Jeanne grew up in St Albans, Hertfordshire. Both her parents were secondary school teachers at the same school. And guess where she ended up at 11? Yes, at their school which was mortifying and led to her sister Chrissy, “who was very small” being bullied. Chrissy is still a big part of this writer’s life and features in Jeanne’s adventure The Bog Baby which creatively tackles nature, nurture and keeping secrets.
Bookmaking was a constant for the young Jeanne; even at a reasonably recent reunion with one of her early years’ teachers, the never-ageing Miss Stevens, a book about a falcon created by Jeanne was produced to show to its author. “There were some terrible illustrations, but she’d put marvellous comments in it and kept it for years,” says Jeanne marvelling.
Despite all this initiative the young Jeanne didn’t get to choose what books to read.
“My father was quite strict. Until we were almost in our teens, he would insist on choosing my sister and I library books, which we got really annoyed about because he kept getting us things like Sue, State Registered Nurse. We wanted more interesting material,” she says admitting that nowadays she does read a lot of non-fiction. Current book on the go is Raising Hare by Chloe Dalton. “I’ve got beetle books and everything from pig breeding to learning the tarot and folklore. I just want to learn new stuff all the time. Obviously, it’s inspiring for plots and books,” she adds.
This life-honed magpie approach got a boost when, “A new library opened very near my Nan and Granddad’s and we used to pop in there quite a lot, often just to keep dry. But I loved pottering around and selecting my own books. I bought them home sometimes and my dad would say, ‘No, you’re not reading that’. Both my parents were very overprotective. We didn’t have newspapers in the house, and we weren’t allowed to watch much telly unless they said it was all right, so we were limited to Jackanory, Blue Peter the Magic Roundabout but not allowed Magpie, because that was too boisterous, or Crackerjack.”
Jeanne says that her book SuperCat instantly produced a big postbag. “It’s often from parents who’ve got children, nearly always boys, with autism. And they say they can’t get enough of that book and they’re demanding more titles.” On Jeanne’s website there’s a clip from a young female fan who’d been introduced to Super Cat as a class read and says she loves it because there’s “a good villain and it’s funny”, so it’s good to hear that this has been optioned. But Jeanne urges calm as her short novel for kids, Dumb Creatures was also optioned, and got to the script stage, but has yet to be filmed.

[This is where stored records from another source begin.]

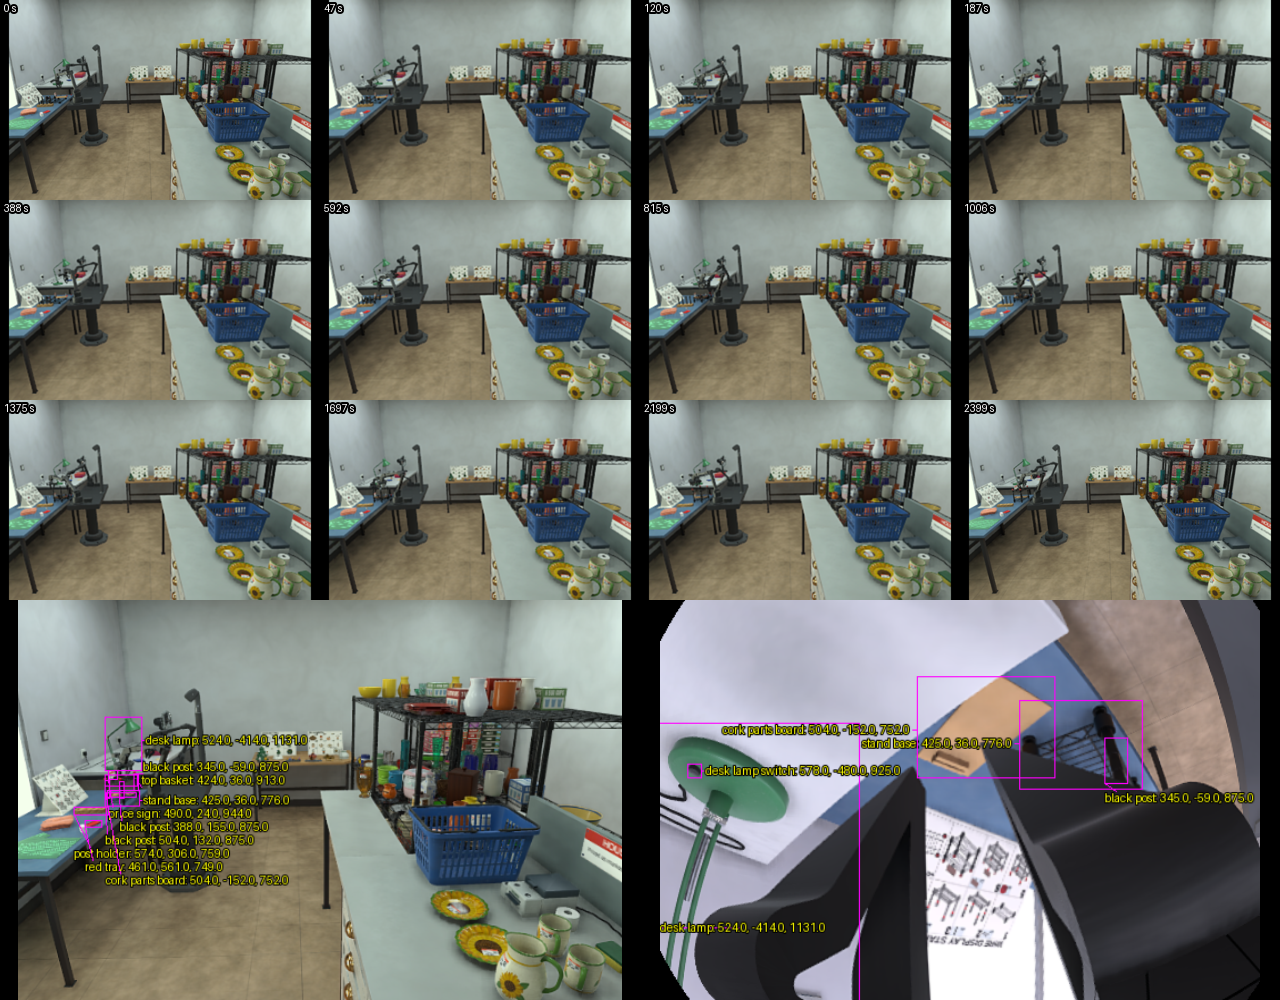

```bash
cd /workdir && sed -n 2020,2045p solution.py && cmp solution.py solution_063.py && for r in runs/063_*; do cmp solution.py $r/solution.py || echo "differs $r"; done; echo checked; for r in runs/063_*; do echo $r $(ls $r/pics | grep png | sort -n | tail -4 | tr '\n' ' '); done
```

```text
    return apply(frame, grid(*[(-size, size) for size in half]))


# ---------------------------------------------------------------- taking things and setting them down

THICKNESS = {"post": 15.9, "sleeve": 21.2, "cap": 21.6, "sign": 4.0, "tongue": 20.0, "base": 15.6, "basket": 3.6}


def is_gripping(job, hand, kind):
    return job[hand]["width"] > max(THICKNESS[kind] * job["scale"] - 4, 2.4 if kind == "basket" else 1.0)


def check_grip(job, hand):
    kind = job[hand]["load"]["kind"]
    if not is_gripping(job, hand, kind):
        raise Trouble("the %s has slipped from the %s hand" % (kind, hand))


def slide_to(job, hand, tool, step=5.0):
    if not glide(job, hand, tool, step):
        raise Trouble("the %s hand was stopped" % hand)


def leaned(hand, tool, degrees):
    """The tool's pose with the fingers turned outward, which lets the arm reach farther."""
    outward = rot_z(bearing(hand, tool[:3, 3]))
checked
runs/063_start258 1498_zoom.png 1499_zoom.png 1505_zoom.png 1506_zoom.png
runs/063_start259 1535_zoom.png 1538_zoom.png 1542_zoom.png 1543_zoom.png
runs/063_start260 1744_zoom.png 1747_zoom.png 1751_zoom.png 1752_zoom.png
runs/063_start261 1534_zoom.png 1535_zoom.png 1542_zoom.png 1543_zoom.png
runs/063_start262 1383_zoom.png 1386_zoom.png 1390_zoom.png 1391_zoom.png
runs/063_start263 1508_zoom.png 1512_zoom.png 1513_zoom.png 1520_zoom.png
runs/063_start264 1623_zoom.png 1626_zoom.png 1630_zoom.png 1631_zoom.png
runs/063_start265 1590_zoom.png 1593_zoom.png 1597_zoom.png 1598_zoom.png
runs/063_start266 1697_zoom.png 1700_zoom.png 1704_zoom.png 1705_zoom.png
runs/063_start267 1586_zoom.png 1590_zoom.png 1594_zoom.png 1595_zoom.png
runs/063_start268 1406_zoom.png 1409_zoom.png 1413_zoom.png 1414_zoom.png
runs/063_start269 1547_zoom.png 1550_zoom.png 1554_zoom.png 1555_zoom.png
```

Wouldn’t it be a joy to see some of Jeanne Willis’ books on the big screen? Until that day you can be certain that she’s going to keep having fun looking after her bugs and dreaming up more wonderfully wicked plots.
Recent publications

Naughty
Published by Andersen, illustrated by Paddy Donnelly.

What Shall We Do, Winnie the Pooh
Released by Macmillan – this is a new rhyming Pooh story in the voice of A A Milne, based on one of his poems and Illustrated by Mark Burgess.
Coming soon…
What are little boys made of?
Publisher, Nosy Crow, illustrated by Isobel Follath – nursery rhymes that look at boys in a positive light after all the toxic press they get, so unfairly. We love our boys and it’s a sequel to What Are Little Girls Made Of which is now in its 8th reprint.
Who Said Boo?
Published by Scallywag Press, illustrated by Brian Fitzgerald – should be out for Halloween.